C’est pour nous un projet énorme. Donc, nous ferons appel à nos meilleures ressources, nos meilleures compétences et nos meilleurs ingénieurs pour faire de ce projet notre faire valoir en Afrique.

Le trajet sera de long de 26 kilomètres pour 18 trains et 19 stations. Les trains eux seront construits par CAF, le constructeur ferroviaire espagnol. La mise en chantier est prévue en septembre prochain pour la livraison d’un premier trajet de Rose-Hill à Port-Louis, en septembre 2019. La totalité du chantier sera complétée en 2021.

Le gouvernement mauricien a fait appel à société d’Etat singapourienne Singapore Corporation Enterprise, en tant que consultant de ce projet.

Un projet controversé

Ce projet a été au centre de beaucoup de controverses dans l'île.
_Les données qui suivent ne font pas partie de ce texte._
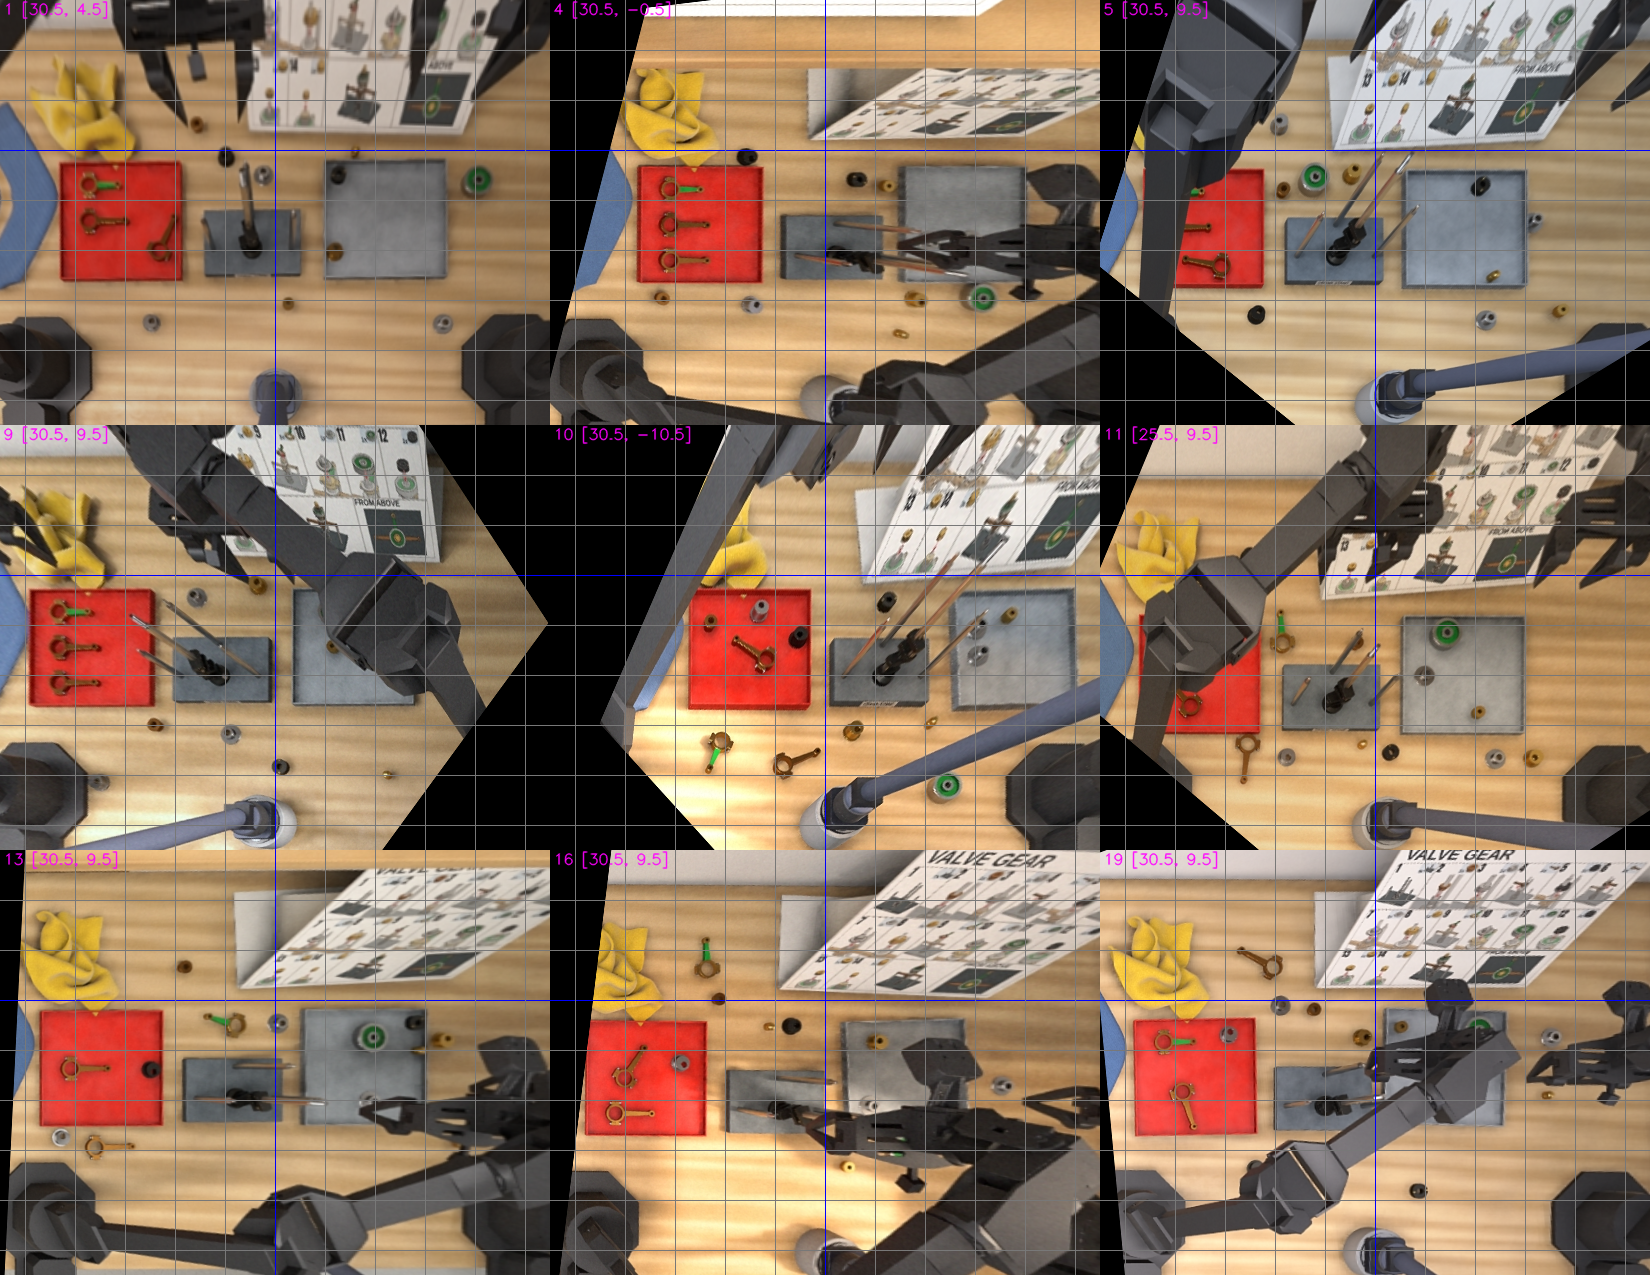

L'association Plateforme anti Metro (PAM), qui a manifesté lundi devant le Parlement à Port-Louis, estime que le métro créera davantage de problèmes de circulation, au lieu de réduire les embouteillages chroniques à l'entrée et à la sortie de la capitale le matin et dans l'après-midi.

L'idée de l'introduction d'un métro léger à Maurice avait émergé en 1987. Le projet a fait l'objet de plusieurs études de faisabilité. Il était sur le point d'être lancé par l'ancien gouvernement mauricien avant les élections générales de décembre 2014. Mais le nouveau gouvernement avait finalement jugé le projet trop coûteux. Il a été relancé l'année dernière après la décision du gouvernement indien d'accorder une aide financière.